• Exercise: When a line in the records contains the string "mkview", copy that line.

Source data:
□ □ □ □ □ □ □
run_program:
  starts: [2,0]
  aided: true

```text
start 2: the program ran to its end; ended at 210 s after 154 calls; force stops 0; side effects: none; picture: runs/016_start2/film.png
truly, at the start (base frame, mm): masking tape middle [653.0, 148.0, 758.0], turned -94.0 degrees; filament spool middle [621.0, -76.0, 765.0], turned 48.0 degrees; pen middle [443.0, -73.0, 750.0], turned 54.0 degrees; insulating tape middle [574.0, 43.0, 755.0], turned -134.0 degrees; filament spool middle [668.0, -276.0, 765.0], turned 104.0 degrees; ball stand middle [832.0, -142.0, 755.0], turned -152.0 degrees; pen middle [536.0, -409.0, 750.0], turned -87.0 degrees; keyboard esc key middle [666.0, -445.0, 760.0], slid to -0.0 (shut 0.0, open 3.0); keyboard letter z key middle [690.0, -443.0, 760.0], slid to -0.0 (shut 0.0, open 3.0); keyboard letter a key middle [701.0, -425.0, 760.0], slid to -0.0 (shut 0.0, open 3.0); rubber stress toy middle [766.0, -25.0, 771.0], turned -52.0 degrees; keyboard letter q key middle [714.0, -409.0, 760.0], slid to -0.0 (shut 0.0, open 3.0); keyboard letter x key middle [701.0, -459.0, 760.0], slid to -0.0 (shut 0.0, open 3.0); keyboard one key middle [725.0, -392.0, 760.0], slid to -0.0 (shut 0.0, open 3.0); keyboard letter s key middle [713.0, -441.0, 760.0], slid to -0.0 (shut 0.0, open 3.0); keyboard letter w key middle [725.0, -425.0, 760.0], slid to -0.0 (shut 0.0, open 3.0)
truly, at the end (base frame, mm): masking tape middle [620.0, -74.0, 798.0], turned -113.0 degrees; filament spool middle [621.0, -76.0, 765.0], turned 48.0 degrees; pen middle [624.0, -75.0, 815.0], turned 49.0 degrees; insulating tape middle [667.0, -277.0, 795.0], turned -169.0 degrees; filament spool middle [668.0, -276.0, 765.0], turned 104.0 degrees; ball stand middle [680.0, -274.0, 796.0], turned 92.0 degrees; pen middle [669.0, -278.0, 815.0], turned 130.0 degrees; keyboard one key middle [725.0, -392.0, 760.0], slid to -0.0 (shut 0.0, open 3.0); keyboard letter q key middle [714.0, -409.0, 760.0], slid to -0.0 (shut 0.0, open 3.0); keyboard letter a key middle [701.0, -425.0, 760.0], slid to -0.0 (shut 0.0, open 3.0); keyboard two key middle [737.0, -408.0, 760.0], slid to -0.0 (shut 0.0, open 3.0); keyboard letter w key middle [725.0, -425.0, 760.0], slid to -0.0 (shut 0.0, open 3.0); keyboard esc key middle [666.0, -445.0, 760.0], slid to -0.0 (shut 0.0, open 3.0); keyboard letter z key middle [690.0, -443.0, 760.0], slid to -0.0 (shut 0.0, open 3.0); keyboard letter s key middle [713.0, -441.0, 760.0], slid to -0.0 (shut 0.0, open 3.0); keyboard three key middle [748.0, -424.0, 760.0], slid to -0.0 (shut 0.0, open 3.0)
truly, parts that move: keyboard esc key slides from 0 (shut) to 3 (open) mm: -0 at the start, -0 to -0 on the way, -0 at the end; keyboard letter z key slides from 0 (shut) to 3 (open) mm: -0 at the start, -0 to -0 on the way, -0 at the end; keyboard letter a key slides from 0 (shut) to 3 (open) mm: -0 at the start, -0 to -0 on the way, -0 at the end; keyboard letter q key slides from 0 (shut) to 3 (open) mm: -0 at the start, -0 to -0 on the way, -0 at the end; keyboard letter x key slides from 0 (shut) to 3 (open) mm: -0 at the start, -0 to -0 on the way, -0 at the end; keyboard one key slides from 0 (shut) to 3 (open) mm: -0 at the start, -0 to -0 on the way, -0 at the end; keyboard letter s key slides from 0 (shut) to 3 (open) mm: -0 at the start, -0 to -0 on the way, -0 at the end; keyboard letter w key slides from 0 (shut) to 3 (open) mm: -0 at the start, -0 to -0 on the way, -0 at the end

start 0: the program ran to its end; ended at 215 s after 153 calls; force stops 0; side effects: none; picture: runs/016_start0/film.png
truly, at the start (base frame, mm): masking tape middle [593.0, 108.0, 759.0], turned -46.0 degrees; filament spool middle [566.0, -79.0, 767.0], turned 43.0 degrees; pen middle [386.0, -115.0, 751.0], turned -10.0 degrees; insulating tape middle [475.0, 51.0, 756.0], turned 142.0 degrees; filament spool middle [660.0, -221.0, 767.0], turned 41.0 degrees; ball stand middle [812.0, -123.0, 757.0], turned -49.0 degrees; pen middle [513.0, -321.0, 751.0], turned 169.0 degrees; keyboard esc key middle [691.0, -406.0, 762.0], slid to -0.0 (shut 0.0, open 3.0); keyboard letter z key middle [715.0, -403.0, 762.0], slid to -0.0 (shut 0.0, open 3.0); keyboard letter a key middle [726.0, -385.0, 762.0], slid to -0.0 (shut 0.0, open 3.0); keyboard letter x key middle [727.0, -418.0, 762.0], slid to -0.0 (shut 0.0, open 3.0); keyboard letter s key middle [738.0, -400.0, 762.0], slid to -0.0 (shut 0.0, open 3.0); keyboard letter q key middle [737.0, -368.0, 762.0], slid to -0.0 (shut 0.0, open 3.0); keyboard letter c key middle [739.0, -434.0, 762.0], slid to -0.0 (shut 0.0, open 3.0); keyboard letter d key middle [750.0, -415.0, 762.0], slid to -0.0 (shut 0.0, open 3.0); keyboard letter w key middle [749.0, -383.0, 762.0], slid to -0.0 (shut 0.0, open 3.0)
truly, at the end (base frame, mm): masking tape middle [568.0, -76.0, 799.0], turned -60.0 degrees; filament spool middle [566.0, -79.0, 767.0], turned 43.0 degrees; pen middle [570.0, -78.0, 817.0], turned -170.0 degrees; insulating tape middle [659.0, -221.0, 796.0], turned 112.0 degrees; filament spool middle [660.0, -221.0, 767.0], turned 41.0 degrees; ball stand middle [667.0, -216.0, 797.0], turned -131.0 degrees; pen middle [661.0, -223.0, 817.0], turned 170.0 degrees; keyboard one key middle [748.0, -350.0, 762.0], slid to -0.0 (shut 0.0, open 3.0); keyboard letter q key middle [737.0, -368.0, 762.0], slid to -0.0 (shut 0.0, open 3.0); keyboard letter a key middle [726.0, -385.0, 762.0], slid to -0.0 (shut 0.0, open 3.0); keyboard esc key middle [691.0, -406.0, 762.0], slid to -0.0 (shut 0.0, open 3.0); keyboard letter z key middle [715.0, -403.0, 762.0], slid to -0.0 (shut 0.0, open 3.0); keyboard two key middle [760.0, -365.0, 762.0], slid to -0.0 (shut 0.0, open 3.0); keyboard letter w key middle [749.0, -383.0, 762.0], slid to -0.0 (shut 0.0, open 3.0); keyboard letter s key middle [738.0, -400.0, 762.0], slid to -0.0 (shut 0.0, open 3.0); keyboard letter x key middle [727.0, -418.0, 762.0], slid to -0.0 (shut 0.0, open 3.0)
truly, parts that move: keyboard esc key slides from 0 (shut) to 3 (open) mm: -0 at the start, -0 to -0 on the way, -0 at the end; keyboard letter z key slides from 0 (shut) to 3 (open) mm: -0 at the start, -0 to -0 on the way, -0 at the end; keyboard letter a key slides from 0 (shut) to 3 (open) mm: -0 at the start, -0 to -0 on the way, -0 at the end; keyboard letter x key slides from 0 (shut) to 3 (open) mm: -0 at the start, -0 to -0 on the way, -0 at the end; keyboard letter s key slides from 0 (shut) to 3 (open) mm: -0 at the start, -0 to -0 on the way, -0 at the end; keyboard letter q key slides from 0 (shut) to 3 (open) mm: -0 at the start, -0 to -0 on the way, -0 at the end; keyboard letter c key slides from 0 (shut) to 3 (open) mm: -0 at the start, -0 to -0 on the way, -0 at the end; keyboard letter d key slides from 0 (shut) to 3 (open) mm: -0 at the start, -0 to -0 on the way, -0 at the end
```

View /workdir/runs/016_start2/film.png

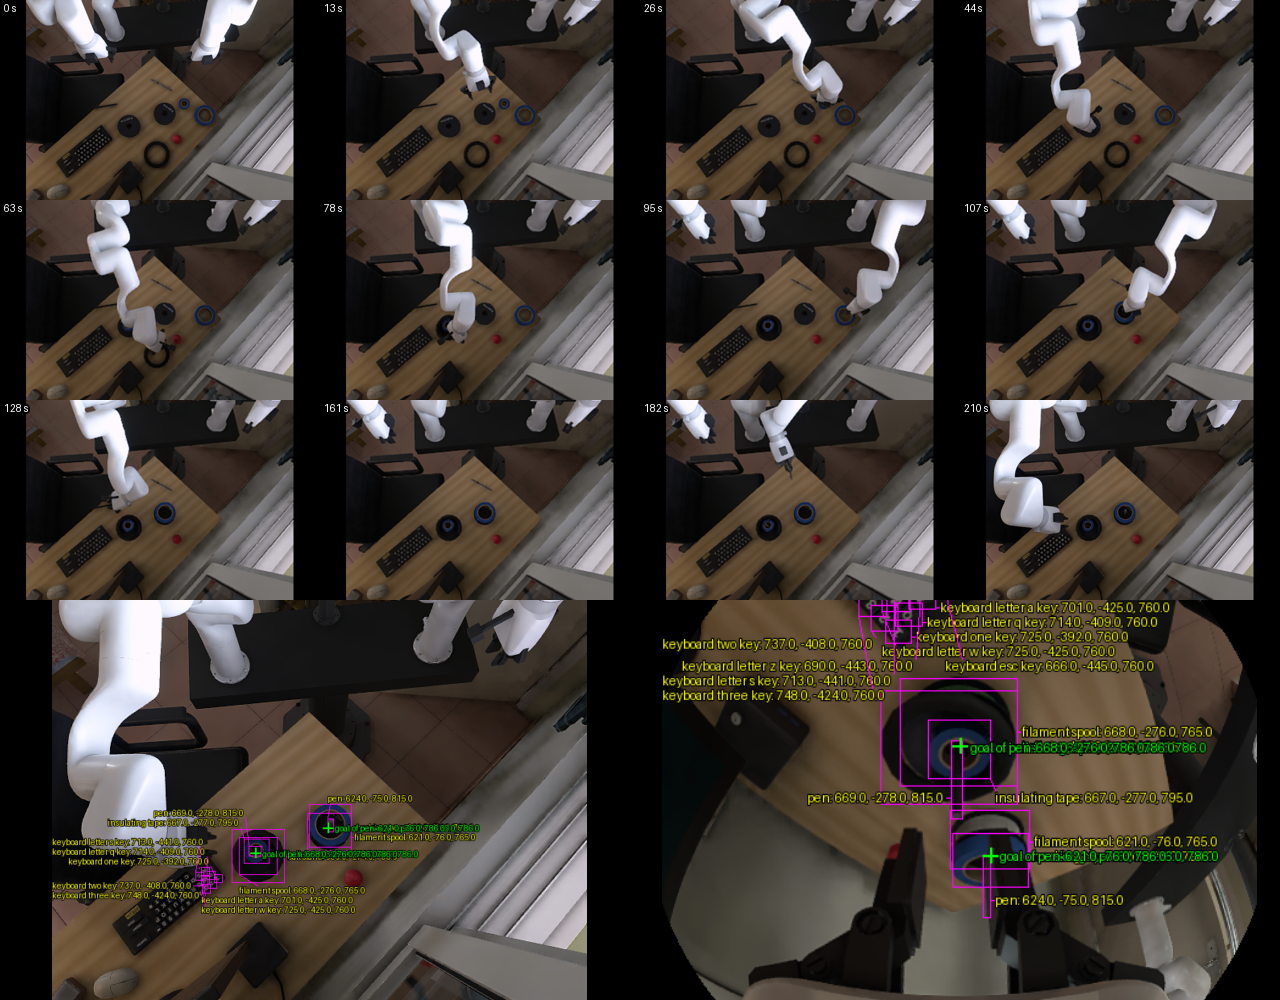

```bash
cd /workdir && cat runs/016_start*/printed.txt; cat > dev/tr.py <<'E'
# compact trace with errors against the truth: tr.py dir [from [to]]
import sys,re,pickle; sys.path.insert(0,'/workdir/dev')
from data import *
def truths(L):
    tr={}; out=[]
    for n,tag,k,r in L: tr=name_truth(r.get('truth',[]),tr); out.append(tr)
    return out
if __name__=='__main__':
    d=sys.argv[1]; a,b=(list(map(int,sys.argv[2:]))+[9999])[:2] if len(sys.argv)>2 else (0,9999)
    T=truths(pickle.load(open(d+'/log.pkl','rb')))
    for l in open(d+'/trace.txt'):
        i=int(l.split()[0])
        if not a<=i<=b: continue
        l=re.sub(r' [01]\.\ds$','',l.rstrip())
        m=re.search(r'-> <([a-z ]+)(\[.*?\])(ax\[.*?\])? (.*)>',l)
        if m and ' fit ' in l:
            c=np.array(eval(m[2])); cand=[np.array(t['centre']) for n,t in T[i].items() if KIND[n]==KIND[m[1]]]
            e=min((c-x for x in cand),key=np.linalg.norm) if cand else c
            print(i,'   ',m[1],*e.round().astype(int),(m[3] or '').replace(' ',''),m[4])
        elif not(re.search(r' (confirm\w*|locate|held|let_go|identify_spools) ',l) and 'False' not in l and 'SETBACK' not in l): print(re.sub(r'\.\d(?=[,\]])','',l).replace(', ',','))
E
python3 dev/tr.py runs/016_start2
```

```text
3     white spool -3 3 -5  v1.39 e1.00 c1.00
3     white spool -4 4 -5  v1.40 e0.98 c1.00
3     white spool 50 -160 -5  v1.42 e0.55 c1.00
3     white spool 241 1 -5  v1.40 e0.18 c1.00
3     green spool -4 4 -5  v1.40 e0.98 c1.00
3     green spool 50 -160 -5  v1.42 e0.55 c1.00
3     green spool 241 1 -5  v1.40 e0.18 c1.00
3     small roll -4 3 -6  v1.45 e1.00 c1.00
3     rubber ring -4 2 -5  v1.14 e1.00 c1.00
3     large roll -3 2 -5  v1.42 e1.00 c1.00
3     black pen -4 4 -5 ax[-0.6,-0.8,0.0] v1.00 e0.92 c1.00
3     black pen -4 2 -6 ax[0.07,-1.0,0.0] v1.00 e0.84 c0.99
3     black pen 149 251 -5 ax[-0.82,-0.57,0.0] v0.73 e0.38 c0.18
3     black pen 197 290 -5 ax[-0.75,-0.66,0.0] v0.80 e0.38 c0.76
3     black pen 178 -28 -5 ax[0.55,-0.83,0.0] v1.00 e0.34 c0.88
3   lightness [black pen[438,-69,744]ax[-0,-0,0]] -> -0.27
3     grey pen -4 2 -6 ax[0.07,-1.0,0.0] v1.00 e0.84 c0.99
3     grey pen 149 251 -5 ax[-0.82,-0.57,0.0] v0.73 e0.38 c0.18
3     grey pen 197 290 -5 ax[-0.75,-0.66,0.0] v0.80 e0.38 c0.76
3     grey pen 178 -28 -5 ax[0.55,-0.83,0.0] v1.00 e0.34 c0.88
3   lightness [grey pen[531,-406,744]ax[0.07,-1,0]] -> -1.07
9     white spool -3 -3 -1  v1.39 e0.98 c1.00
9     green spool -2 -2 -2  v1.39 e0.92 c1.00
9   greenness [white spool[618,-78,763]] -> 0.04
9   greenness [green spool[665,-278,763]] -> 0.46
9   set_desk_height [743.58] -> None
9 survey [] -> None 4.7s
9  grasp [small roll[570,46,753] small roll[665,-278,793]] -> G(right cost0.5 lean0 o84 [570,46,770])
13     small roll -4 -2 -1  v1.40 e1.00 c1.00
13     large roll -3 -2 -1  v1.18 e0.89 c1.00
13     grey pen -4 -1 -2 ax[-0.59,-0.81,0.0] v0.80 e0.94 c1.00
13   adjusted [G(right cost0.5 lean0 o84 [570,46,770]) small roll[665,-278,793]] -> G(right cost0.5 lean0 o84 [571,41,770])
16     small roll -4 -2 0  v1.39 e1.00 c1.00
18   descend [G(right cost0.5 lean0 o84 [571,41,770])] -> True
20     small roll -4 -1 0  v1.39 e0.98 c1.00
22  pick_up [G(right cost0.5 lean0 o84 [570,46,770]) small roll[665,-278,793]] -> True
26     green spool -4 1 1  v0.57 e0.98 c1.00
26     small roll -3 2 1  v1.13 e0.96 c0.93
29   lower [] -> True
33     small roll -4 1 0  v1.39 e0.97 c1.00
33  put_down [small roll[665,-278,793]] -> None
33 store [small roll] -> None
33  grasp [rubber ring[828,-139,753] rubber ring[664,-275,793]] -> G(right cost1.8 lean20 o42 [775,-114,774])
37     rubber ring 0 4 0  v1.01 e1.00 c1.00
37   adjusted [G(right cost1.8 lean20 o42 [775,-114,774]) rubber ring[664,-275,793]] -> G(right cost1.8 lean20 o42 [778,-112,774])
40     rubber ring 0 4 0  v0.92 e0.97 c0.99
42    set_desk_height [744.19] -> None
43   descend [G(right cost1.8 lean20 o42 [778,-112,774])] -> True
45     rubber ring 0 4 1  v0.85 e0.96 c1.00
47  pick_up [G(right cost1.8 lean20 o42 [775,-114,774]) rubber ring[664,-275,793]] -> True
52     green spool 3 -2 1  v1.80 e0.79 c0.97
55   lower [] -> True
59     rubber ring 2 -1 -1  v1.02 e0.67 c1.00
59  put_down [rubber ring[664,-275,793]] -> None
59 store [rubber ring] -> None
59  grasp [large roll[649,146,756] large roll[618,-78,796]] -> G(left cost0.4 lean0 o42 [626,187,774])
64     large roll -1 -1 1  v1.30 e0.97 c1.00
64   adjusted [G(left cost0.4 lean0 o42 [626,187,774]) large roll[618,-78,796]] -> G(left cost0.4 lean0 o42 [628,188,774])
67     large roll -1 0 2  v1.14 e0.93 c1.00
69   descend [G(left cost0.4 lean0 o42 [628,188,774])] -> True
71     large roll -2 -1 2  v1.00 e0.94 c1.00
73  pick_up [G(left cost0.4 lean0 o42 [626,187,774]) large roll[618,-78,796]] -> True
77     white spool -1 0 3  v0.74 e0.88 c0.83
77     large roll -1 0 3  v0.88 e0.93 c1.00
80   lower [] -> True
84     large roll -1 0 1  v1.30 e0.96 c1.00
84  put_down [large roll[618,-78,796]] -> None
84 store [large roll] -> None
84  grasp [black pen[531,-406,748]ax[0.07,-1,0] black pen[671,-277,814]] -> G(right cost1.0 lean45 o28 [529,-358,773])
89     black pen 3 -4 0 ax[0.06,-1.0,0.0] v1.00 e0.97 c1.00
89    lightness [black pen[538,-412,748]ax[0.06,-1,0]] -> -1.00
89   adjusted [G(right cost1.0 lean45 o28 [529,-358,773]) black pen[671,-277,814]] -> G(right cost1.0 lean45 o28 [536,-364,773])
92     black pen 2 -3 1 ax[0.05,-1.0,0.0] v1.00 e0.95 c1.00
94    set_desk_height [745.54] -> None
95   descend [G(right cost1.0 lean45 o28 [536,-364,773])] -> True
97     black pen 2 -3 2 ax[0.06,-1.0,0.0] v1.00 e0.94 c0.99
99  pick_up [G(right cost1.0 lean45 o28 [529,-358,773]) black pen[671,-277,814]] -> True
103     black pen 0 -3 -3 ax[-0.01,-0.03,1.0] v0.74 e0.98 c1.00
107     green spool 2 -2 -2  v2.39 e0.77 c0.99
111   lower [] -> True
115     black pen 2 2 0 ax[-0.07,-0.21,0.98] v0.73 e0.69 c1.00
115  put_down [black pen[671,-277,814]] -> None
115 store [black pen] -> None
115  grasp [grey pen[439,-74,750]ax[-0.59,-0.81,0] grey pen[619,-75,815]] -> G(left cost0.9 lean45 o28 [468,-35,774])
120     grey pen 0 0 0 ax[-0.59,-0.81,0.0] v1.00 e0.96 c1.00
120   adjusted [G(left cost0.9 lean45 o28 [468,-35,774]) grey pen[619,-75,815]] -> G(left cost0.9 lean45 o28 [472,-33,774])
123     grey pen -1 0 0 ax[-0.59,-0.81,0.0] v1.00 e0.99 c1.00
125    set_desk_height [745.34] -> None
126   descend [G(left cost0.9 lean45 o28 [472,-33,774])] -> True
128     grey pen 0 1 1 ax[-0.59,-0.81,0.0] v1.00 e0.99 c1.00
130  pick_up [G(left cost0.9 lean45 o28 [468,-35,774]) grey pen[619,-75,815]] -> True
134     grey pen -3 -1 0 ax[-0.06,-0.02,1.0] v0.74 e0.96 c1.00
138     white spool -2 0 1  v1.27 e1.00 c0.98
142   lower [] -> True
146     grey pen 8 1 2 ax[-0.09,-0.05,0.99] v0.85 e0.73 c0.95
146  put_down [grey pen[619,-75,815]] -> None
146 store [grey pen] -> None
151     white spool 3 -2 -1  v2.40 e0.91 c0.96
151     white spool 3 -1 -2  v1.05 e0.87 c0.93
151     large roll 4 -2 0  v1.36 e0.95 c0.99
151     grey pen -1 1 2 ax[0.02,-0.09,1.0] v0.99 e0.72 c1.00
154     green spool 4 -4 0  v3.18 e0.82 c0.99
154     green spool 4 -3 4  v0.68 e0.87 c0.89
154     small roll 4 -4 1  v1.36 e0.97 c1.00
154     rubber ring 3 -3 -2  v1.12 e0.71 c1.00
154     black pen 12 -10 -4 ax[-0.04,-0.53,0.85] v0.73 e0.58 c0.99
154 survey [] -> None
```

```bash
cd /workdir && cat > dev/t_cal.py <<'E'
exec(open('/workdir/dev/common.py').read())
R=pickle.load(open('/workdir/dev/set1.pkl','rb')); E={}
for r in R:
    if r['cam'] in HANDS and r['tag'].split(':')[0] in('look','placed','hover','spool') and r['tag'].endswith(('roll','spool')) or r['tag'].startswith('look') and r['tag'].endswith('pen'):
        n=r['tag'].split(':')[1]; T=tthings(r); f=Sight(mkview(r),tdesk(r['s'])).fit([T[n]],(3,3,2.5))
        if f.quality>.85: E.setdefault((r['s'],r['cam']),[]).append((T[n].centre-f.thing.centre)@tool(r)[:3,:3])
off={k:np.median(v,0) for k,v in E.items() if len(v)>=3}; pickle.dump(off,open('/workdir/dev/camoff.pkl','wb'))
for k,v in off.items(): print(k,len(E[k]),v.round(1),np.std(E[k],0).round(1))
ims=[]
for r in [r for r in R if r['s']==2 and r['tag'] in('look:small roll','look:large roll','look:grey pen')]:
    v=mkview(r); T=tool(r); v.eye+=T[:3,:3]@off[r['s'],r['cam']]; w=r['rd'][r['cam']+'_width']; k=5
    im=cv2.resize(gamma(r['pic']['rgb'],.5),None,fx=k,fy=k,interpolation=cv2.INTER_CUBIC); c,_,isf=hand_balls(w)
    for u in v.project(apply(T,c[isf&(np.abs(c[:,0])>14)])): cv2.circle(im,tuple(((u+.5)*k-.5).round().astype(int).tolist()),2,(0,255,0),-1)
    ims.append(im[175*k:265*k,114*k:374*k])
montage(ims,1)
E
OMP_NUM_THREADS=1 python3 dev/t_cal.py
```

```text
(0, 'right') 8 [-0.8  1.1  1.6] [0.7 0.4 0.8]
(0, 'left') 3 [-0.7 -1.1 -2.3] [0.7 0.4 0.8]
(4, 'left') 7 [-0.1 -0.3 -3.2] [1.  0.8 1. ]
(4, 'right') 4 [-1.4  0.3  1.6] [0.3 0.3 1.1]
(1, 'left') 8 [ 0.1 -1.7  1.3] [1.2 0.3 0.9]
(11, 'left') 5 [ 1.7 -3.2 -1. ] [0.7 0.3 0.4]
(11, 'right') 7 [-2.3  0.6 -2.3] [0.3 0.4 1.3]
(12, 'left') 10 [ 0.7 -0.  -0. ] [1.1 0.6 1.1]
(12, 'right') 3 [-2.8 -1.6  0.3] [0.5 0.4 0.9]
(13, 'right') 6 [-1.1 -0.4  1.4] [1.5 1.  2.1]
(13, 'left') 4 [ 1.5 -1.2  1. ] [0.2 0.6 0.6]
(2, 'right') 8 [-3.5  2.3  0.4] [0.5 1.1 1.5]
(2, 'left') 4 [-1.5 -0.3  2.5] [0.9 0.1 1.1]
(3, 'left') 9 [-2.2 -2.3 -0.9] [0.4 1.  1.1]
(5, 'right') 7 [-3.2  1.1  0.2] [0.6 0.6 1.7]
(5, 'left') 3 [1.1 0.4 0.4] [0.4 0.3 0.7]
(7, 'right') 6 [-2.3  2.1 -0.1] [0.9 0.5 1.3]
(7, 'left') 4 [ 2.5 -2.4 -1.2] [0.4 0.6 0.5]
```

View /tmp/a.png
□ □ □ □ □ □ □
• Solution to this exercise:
        n=r['tag'].split(':')[1]; T=tthings(r); f=Sight(mkview(r),tdesk(r['s'])).fit([T[n]],(3,3,2.5))
    v=mkview(r); T=tool(r); v.eye+=T[:3,:3]@off[r['s'],r['cam']]; w=r['rd'][r['cam']+'_width']; k=5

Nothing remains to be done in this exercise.